We say an algebra is curled if every element $x$ of order 16 is linearly dependent with $x^2$. An algebra is straight otherwise.

If the algebra is curled, it has a basis $x,y$ such that $x^2=kx$ and $y^2=ly$. WLOG, $k,l\in\{0,1,2,4,8\}$. Writing $xy=ax+by$ and $yx=cx+dy$, we get a collection of 6 elements satisfying equations (3), (4) and (5) from the paper. Any collection will give an algebra.

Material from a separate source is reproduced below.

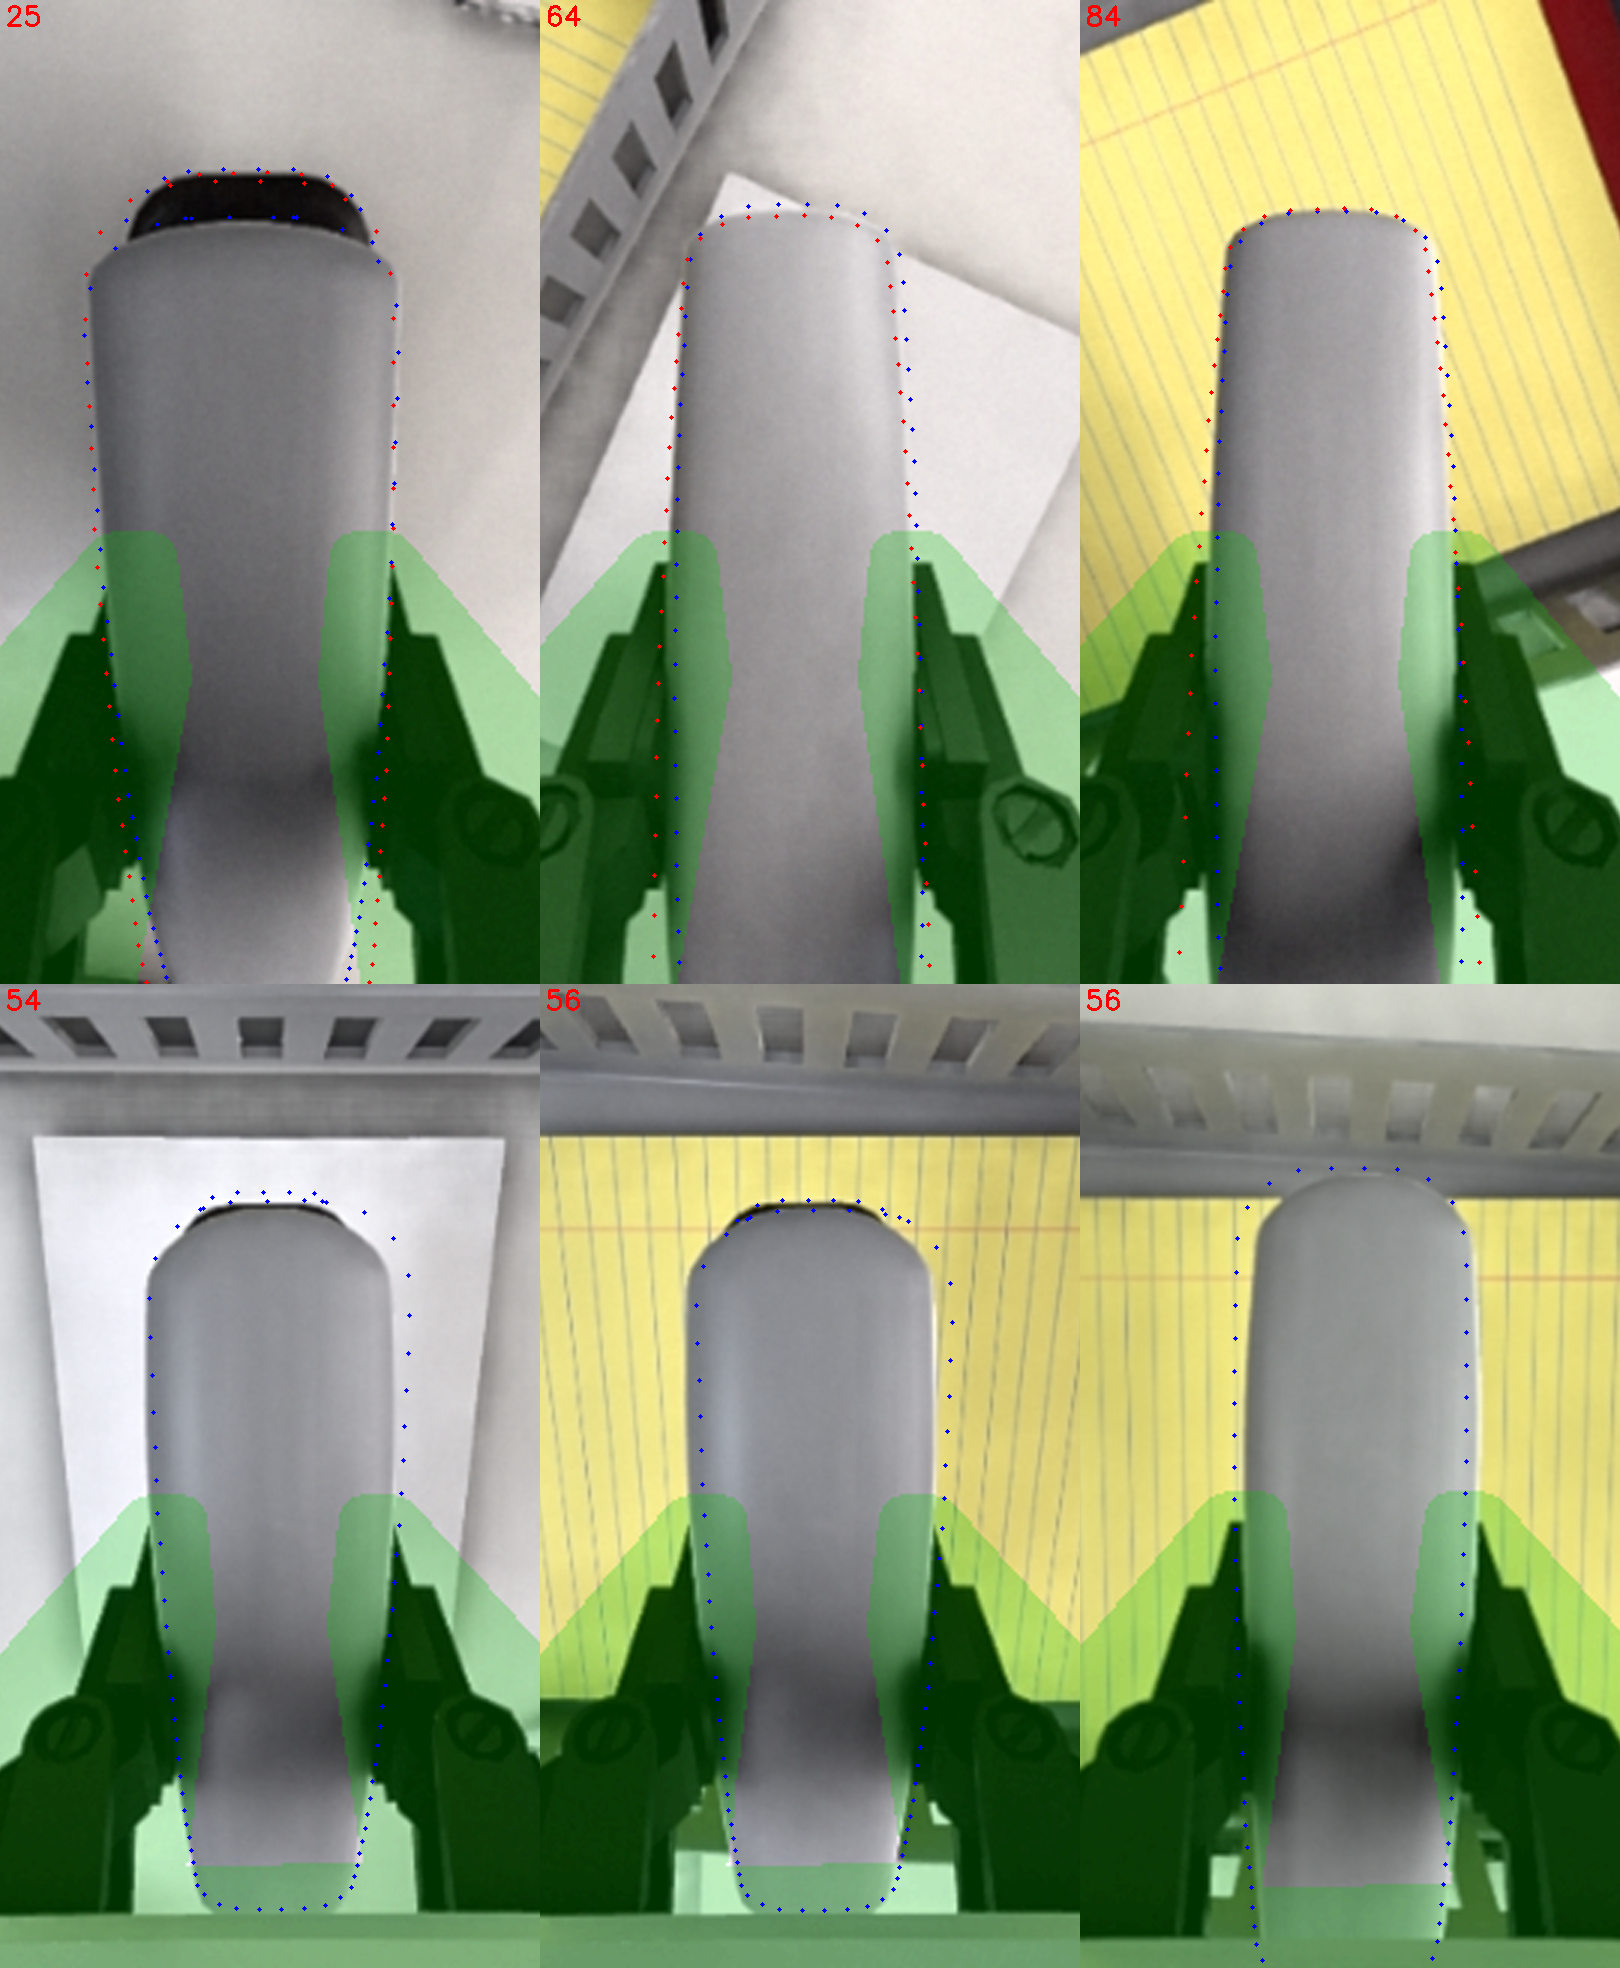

The number of collections is $5^2\cdot 16^4 = 1638400$. Such search is within computer possibilities but I suspect that it can be narrowed down much further.

If the algebra is straight, it has a basis $x,y$ such that $x^2=ky$. Again, we can restrict to $k\in\{1,2,4,8\}$. I would choose the smallest such $k$ possible among all the bases. If $k=1$, then $xy=yx=bx+cy$ and $y^2$ is determined. In this case, a straight algebra is commutative and is determined by 2 elements: $16^2 = 258$ possibilities. The analysis in the paper goes through.

The cases of higher $k$ require considerations, not covered in the paper. I suspect they are not difficult with $k$ being the smallest possible quite helpful: write $xy$ and $yx$, making sure that no $x+ay$ yields a smaller $k$.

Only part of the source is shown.